Mr. R. J. Wood (Norquay):

Mr. Speaker, I rise at this time to speak in the budget debate because it gives me an opportunity to deal with a matter with which I have been more or less concerned all through my life. I was born in a rural area in the province of Manitoba where we have no manufacturers. I am going to touch briefly today on the question of tariffs. I am sorry to say that in the budget there is very little reduction in tariffs. There is a small reduction with respect to the importation of glass but apart from that there is practically no reduction in tariffs whatever. Throughout Canadian history it is the Liberal party alone from which relief has been received so far as tariff walls are concerned.

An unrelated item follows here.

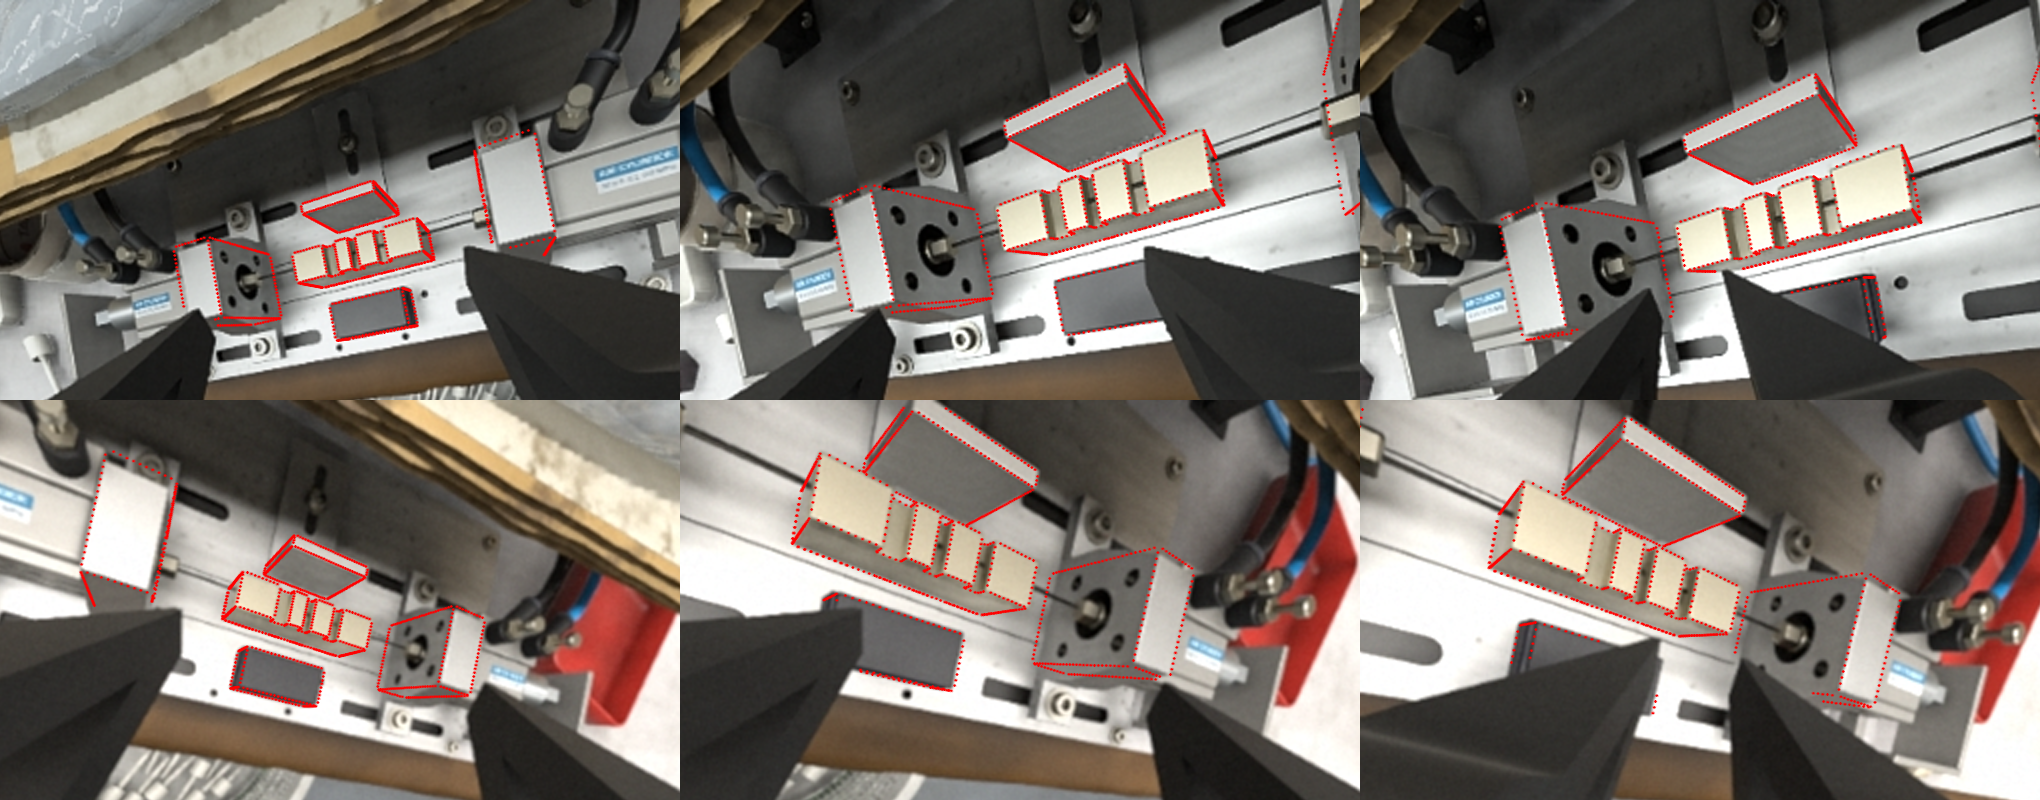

In Manitoba and the other prairie provinces we are primary producers. We produce grain, livestock and poultry, and we catch fish. Farther west there is oil and gas, and in the north there are minerals. Canadian manufacturers are located in what is known as central Canada, an area bordered by the cities of Montreal, Oshawa, Toronto, Hamilton, Windsor, Sarnia, Sudbury and Ottawa. Central Canada is the territory inside that triangle, and it is known as industrial Canada. When I talk about central or industrial Canada that is the locality to which I have reference.

Tariffs were originally set up in the form of a fairly strong wall in 1879 during the days of the Sir John A. Macdonald government. In 1896 under the Tupper government the wall was made larger and more dominant.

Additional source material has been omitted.